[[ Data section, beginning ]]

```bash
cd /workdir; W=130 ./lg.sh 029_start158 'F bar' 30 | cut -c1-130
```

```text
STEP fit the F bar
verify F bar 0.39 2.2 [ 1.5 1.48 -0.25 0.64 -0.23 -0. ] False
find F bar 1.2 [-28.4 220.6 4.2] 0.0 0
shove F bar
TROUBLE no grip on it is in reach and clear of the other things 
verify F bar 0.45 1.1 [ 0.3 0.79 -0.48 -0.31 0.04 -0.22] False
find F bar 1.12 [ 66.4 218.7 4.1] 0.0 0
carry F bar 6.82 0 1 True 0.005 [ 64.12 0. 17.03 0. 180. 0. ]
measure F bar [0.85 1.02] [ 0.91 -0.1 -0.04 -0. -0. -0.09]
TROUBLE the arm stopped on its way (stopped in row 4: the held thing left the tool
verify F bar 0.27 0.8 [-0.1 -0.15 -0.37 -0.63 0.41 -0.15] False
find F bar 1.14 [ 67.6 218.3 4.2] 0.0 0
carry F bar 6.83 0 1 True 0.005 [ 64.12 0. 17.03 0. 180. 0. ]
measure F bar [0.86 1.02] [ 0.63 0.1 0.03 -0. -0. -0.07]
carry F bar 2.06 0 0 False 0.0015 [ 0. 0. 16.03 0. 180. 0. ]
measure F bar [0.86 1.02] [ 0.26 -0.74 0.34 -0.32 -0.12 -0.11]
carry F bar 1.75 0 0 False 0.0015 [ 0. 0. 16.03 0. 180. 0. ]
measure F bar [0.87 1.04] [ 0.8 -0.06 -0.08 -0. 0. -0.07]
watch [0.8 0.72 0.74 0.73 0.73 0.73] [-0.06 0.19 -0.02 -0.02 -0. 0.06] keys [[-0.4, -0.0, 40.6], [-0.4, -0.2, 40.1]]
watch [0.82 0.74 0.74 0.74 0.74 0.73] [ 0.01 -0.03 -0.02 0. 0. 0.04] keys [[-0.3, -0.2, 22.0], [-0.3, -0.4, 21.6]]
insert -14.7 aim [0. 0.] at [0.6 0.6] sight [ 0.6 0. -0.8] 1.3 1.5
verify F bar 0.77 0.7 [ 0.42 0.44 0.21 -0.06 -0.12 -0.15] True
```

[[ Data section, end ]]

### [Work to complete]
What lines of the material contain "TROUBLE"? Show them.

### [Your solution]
TROUBLE no grip on it is in reach and clear of the other things 
TROUBLE the arm stopped on its way (stopped in row 4: the held thing left the tool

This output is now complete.